Introduction: Blue Skies to Blood Red Apocalypse Photo Edit

About: Always making something....

Sometimes you need a picture of a world being swallowed by red clouds in the middle of the night, but it’s just not practical to stage the photo for real (especially if you’re including something real/iconic, like this well worn water tower on Milwaukee Avenue in Chicago.) Easy enough, take a sunny day picture and apply a few layer and filter techniques to give it a sense of doom.

Original photo credit: Antibromide, used with very gracious permission.

Step 1: Layer Edits

I used Pixlr Editor for most of my editing (apart from one filter at the end.) Open your image in Pixlr. I show all of the things I clicked and adjustments I made in the screen shots, so if you can’t find something in the menus you can probably find it by referring to the images.

Duplicate the layer.
Change the mode to “Multiply,” leave it at 100%.
Merge the layer down.
Duplicate the layer.
Change the mode to “Screen,” adjust it to be the highest contrast you can before it starts to look fake.
Merge the layer down.

Step 2: Change the Sky

Use the magic wand to select the sky. There was no other significant blue in my image, so I un-selected “contiguous” in the options bar for the magic wand to save time.

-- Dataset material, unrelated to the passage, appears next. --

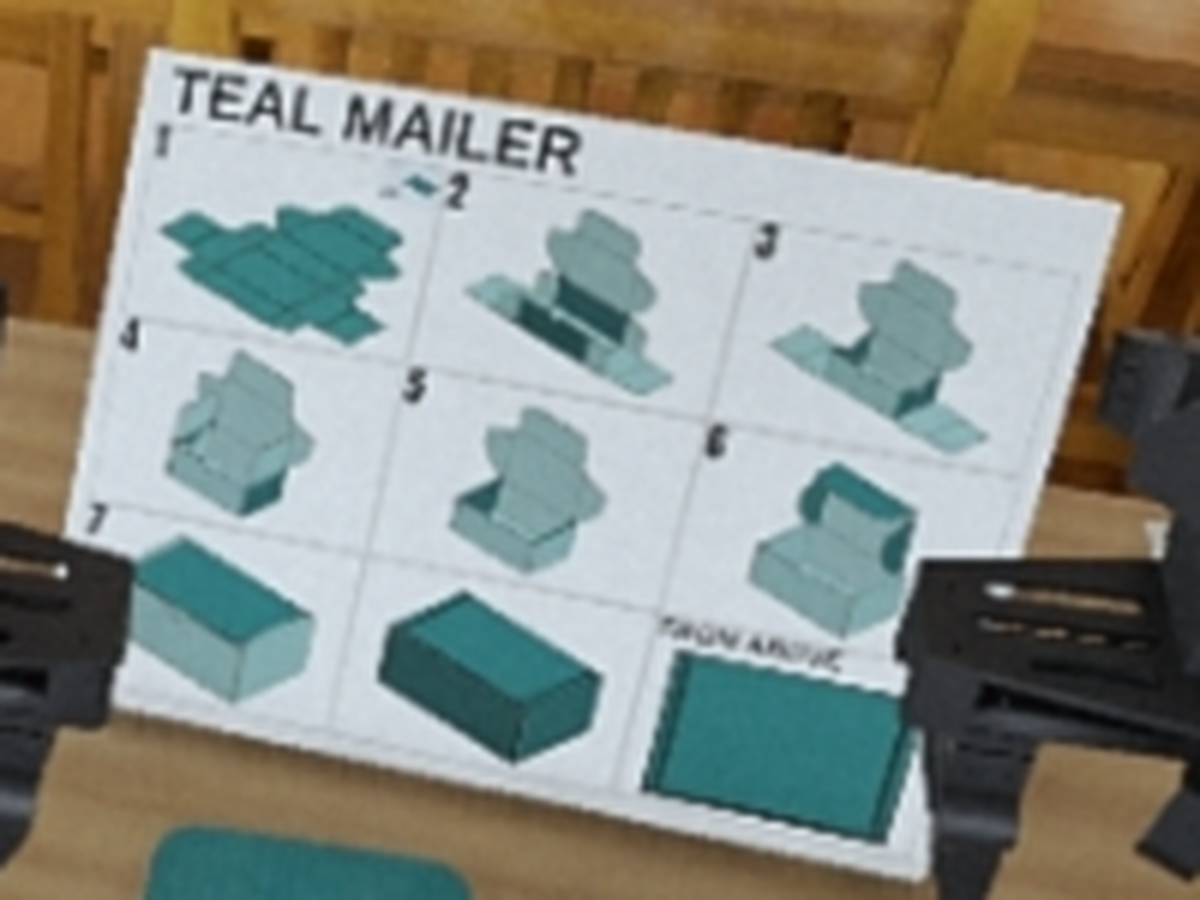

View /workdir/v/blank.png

When the whole sky is selected, use the brightness/contrast tool to increase the sky contrast. This will help the sky look more dramatic later.

Select “color lookup.”

Choose a color or gradient to apply to the sky. I used the red to black gradient and increased the amount of black by adjusting the sliders.

Step 3: Make the Buildings Match the Sky

Invert the selection.

The sky is red so the ambient light would be red. Choose the “color balance” and increase the red offset.

Use the “curves” menu to tweak the buildings a bit more.

Fixes

Deselect all. I noticed that some blue pixels had escaped my magic wand, so I fixed it.

Select the “lasso” tool and increase the feathering amount - I chose 41.

Make a loose loop around the water tower with it’s wayward blue pixels.

Adjust the blue and green offsets in the color balance menu until the problem disappears.

Deselect all.

Step 4: Finishing Touches

It was still a little too cheery looking to be an apocalypse, so I added a little vignetting around the edges. This really pulled it from “stop and look at the sky to access to situation” into a full scale “run for your life” look.

I saved the image and opened it with Pixlr-o-matic and applied the “Fullon” overlay, because it’s only a matter of time until the panic stricken townsfolk stop looting and start setting things on fire anyway.